Masyarakat yang tinggal di desa sangat terbatas mengenai bahan pangan. Terlebih lagi
masyarakat yang tinggal di daerah terpencil, mereka hanya memanfaatkan bahan pangan
yang tersedia di sekitar daerah tempat tinggalnya. Sulitnya akses ke daerah terpencil juga
memperparah keterbatasan bahan pangan. Kebudayaan masyarakat yang menganggap
‘makan asalkan kenyang’ tanpa memperhatikan nilai gizi, merupakan hal yang salah.
Sedangakan kebudayaan konsumsi masyarakat kota yang memengaruhi gizi masyarakat
adalah seperti, sekarang ini telah menjamur tempat-tempat makan yang menyediakan
berbagai jenis makanan yang dikemas secara menarik. Dan pada zaman millennial ini
seseorang akan lebih tertarik dengan makana yang enak rasanya dan memiliki tampilan
yang unik dan menarik atau instagramable. Budaya konsumsi masyarakat yang selalu
mengikuti perkembangan zaman harus diimbangi dengan pengetahuan mengebai gizi
pada makanan yang akan dikonsumsi.
Pada keempat rumusan masalah di atas yang telah dibahas, didapatkan keterkaitan antar
keempatnya. Hubungan antara Antropologi dengan Gizi Masyarakat menjadi dasarnya, di
mana Antropologi gizi masyarakat merupakan suatu ilmu yang yang mempelajari
budaya, perilaku, serta keanekaragaman masyarakat dalam menngonsumsi makanan
untuk memenuhi kecukupan gizi masyarakat tersebut. Dalam memenuhi kebutuhan gizi
masyarakat dipengaruhi oleh 4 faktor yaitu keturunan, lingkungan, perilaku, serta layanan
kesehatan yang tiga diantaranya (lingkungan, perilaku, dan pelayanan kesehatan)

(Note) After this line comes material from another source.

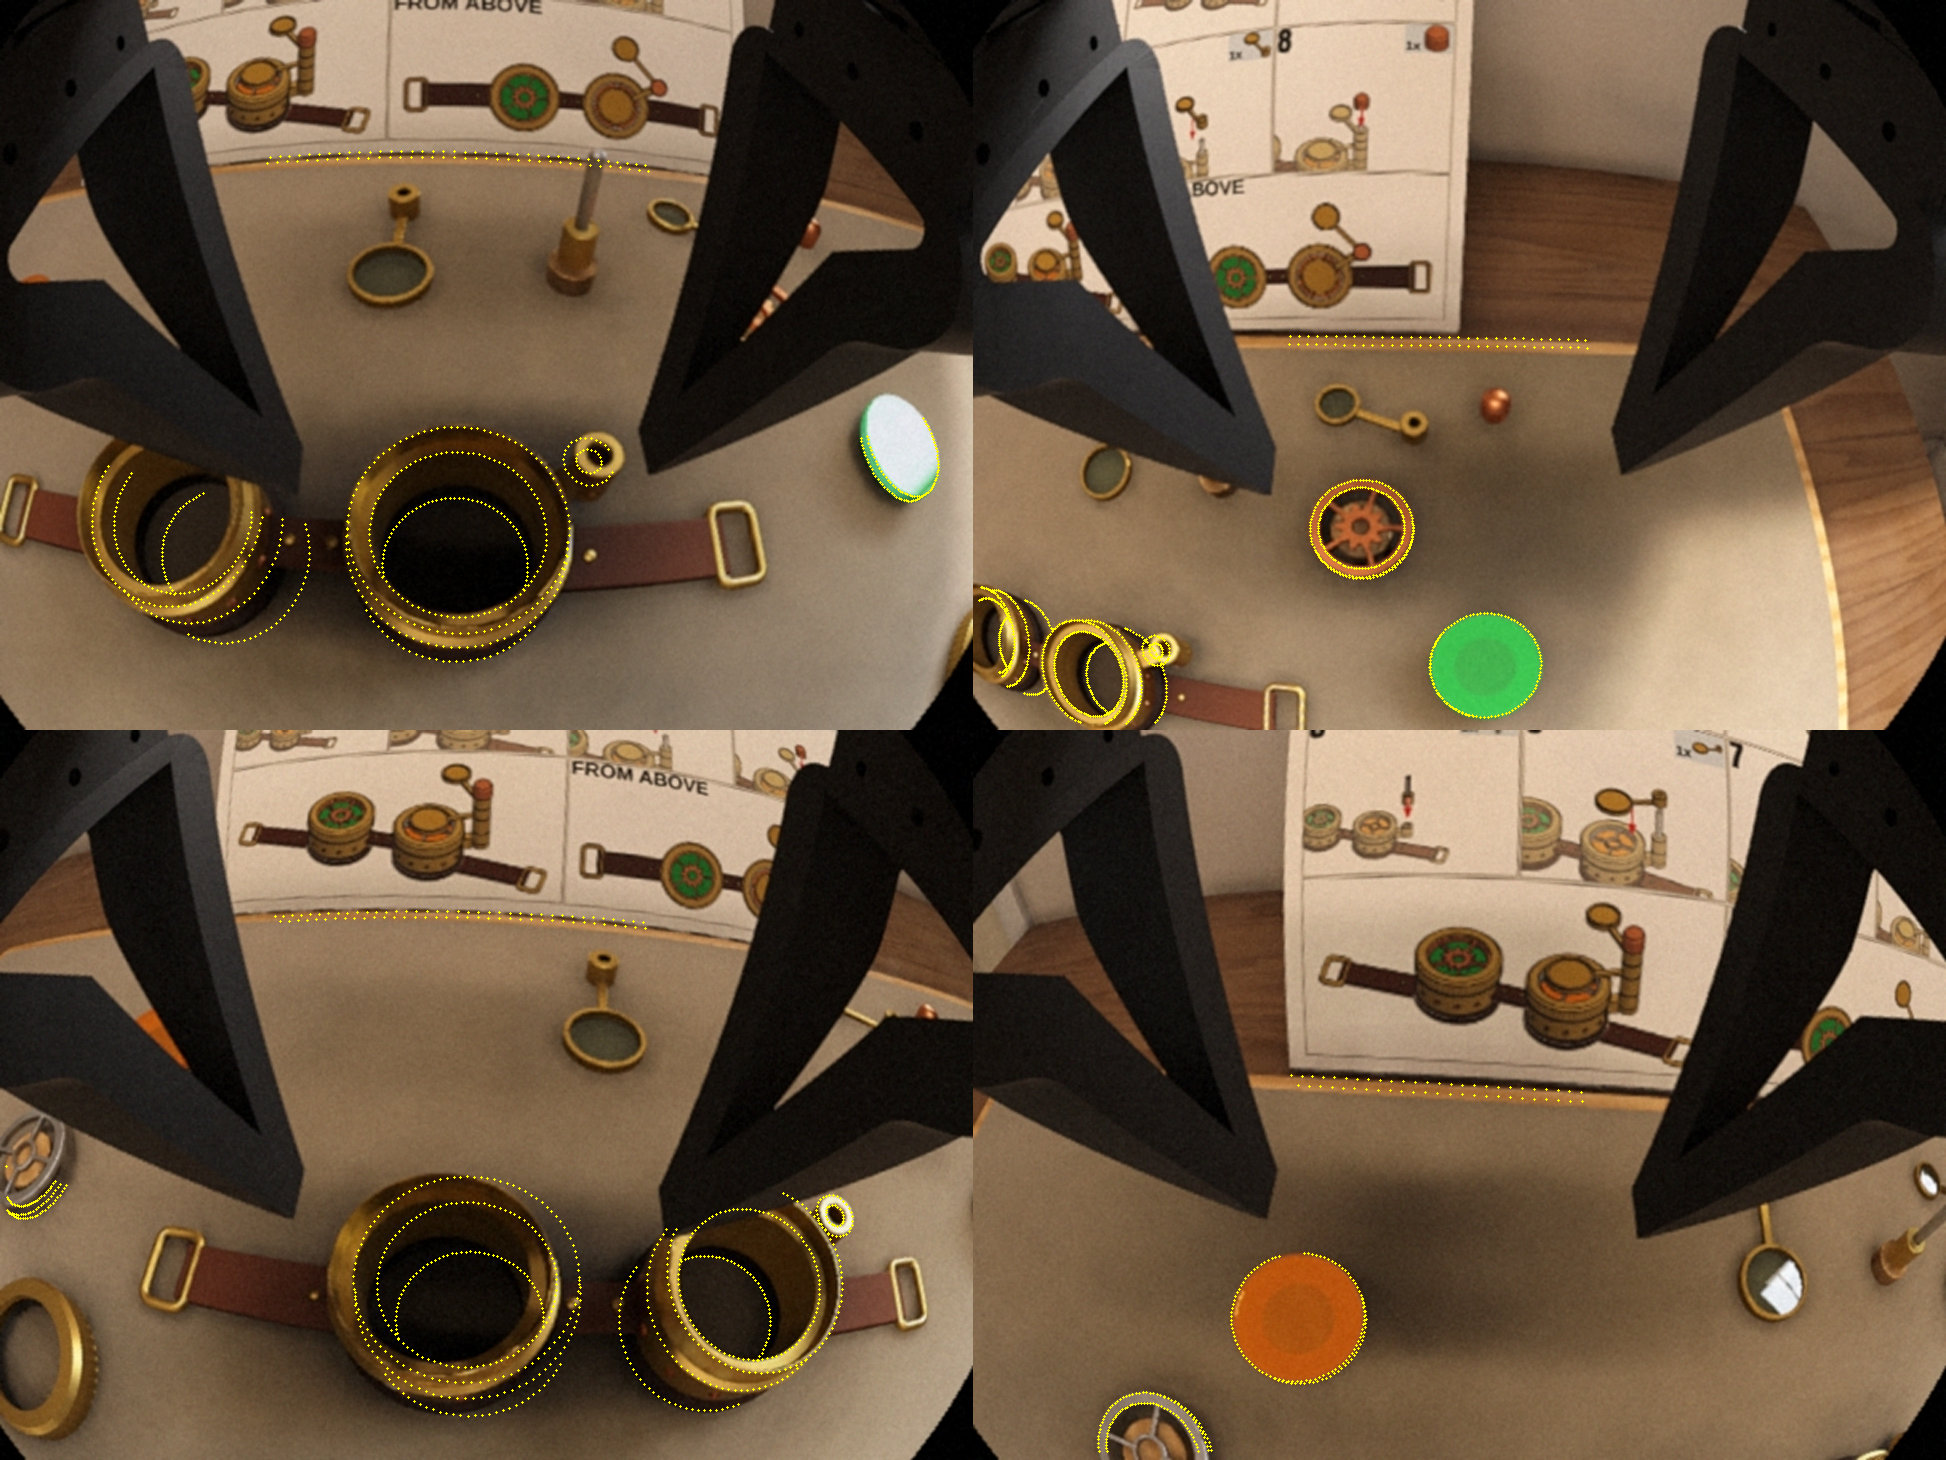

merupakan faktor yang memengaruhi pola hidup masyarakat tersebut, seperti adanya
masyarakat yang tinggal di lingkungan yang kurang bersih, dan menyebabkan
perilakunya tidak higienis terhadap pangan yang dikonsumsinya, dan hal tersebut dapat
di dasarkan pada kurangnya atau bahkan ketidak tahuan akan ilmu yang seharusnya
disampaikan melalui pelayanan kesehatan. Adanya 4 faktor tersebut dapat memengaruhi
budaya konsumsi masyarakat baik dari desa atau kota, di mana trend “Kalau tidak makan
nasi bukan makan namanya” sudah menjadi sugesti yang sangat kuat bagi sebagian besar
masyarakat Indonesia, kuurangnya pemahaman dan kesadaran akan gizi juga menjadi
budaya yang menimbulkan dampak bagi gizi masyarakat, selain itu aktivitas yang padat
membuat masyarakat tidak terlalu memedulikan kehigienisan pangan yang dikonsumsi,
sehingga ketiga hal tadi dapat menjadi masalah bagi gizi di Indonesia. Maka dari itu
Antropologi Gizi Masyarakat menjadi penting untuk mengetahui penyebab-penyebab
masalah gizi masyarakat yang nantinya akan dilanjutkan dengan adanya solusi sebagai
pemecahan masalah gizi masyarakat.
2. Menelaah apakah ada di lingkungan sekitarmu yang terkait masalah gizi namun
hanya kamu yang menyadari
Menurut pandangan saya, di lingkungan sekitar saya, saya merasa kecukupan gizi sudah
terpenuhi di lingkungan saya, hal ini dapat dilihat dari tidak adanya kondisi gizi yang
salah pada lingkungan saya, serta penanganan yang sudah cukup baik seperti anak yang
autis tidak boleh diberikan tepung guna menahannya agar tidak hiperaktif, serta orang
yang harus cuci darah hingga setiap hari mengerti bagaimana harus menjaga pola makan
sehingga tubuhnya tetap sehat, serta masyarakat lain di lingkungan saya yang menurut
saya sehat dan tidak mengalami masalah gizi apapun, sehingga dapat saya katakan saya
tidak melihat adanya masalah gizi pada lingkungan saya.